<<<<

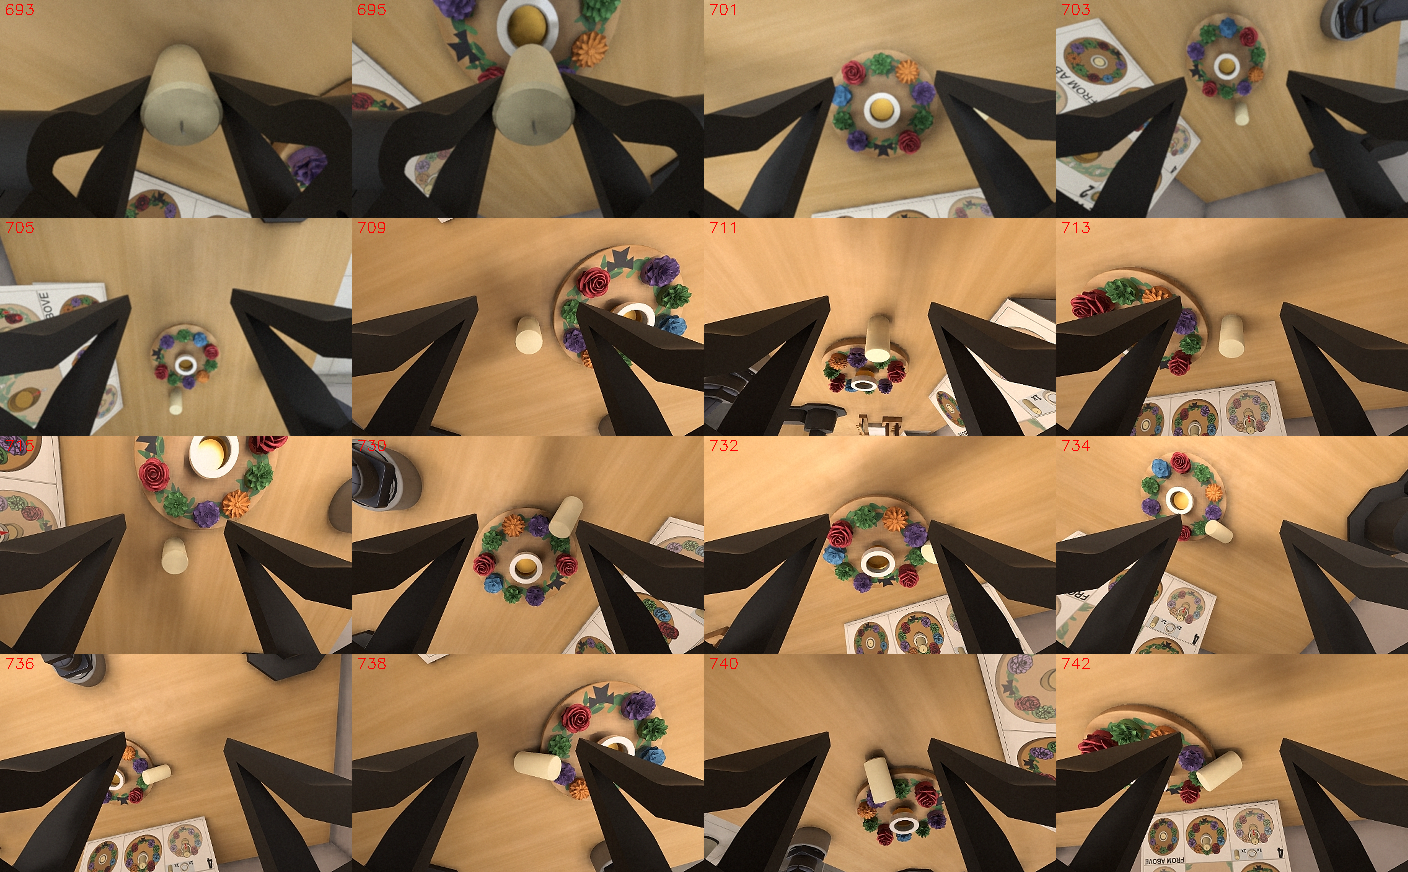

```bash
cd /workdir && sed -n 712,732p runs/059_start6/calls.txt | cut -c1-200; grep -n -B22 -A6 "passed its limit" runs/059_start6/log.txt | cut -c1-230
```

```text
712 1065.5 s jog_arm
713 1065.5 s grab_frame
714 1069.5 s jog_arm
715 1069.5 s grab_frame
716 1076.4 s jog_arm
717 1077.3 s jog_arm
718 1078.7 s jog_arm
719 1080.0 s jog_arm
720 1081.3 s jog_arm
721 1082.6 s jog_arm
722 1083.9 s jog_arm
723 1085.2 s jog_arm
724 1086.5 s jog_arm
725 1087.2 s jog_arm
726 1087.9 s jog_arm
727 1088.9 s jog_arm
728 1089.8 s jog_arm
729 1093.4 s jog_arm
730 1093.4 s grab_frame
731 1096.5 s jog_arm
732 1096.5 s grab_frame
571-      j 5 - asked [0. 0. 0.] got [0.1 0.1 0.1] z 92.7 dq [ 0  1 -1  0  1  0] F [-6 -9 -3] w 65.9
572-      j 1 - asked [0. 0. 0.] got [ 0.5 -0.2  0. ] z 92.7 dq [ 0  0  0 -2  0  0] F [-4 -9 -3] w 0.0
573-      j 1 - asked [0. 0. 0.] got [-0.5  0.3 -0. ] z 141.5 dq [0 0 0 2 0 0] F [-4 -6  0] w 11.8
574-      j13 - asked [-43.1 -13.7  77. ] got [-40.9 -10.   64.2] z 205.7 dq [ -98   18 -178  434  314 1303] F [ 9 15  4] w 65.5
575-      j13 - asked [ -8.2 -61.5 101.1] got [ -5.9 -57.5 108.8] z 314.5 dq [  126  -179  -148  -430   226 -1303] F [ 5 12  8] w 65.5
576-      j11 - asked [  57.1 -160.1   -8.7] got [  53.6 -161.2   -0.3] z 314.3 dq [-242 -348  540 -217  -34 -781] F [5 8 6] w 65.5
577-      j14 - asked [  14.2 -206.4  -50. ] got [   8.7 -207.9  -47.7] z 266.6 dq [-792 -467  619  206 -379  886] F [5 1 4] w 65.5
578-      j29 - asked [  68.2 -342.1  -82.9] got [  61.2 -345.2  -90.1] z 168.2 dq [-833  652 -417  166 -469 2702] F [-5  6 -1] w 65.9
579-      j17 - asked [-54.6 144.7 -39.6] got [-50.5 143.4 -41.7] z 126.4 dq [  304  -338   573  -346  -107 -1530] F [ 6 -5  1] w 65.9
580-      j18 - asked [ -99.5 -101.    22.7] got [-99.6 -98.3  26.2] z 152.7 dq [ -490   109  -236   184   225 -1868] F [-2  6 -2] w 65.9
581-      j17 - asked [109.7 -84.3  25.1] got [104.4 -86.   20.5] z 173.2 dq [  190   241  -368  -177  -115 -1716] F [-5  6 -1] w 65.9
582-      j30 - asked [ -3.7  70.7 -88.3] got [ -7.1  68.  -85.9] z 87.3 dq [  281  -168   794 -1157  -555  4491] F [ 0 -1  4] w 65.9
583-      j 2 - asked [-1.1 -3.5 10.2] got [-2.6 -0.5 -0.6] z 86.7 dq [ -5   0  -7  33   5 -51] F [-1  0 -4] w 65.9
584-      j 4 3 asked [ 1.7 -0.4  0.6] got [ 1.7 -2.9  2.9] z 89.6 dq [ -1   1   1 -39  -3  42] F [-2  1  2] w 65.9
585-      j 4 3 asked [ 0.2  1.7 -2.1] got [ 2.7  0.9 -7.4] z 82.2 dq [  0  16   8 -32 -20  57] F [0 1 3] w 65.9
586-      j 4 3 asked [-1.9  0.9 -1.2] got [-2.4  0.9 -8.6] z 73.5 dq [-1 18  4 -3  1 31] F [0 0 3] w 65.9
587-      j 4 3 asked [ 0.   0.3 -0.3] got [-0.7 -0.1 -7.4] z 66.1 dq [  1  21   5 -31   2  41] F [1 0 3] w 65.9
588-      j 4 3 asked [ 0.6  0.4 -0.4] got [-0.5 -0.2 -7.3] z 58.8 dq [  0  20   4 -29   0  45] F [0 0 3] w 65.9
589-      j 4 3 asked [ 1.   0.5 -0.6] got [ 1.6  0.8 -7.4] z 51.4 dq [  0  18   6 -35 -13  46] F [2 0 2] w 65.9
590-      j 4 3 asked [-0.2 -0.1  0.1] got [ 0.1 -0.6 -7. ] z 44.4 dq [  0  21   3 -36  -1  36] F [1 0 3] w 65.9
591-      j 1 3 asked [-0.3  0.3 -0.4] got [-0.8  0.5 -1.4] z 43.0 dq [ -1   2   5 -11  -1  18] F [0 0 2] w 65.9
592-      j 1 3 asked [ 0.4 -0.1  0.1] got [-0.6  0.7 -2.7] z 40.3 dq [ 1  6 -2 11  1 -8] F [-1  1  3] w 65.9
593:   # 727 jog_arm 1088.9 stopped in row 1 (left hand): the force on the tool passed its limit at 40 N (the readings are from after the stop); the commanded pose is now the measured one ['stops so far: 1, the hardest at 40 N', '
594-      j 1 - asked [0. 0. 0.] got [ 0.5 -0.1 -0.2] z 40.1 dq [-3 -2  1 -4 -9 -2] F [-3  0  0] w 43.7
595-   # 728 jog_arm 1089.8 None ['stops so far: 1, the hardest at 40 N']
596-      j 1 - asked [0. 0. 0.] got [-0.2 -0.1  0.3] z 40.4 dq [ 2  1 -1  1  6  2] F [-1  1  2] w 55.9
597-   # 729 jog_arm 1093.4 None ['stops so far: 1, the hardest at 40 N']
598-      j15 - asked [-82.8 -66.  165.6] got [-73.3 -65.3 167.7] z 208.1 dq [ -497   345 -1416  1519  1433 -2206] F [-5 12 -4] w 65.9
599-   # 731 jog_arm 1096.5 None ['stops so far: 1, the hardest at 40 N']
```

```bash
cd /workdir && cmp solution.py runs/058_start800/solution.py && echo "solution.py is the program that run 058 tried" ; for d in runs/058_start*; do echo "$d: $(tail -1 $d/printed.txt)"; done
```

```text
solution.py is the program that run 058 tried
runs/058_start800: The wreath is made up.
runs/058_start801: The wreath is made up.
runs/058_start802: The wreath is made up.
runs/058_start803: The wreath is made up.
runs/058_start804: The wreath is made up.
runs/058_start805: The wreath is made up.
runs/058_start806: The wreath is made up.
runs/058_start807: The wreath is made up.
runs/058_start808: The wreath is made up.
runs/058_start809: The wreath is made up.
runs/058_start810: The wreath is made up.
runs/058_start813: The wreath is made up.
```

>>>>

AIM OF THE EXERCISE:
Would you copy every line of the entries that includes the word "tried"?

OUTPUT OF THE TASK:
cd /workdir && cmp solution.py runs/058_start800/solution.py && echo "solution.py is the program that run 058 tried" ; for d in runs/058_start*; do echo "$d: $(tail -1 $d/printed.txt)"; done
solution.py is the program that run 058 tried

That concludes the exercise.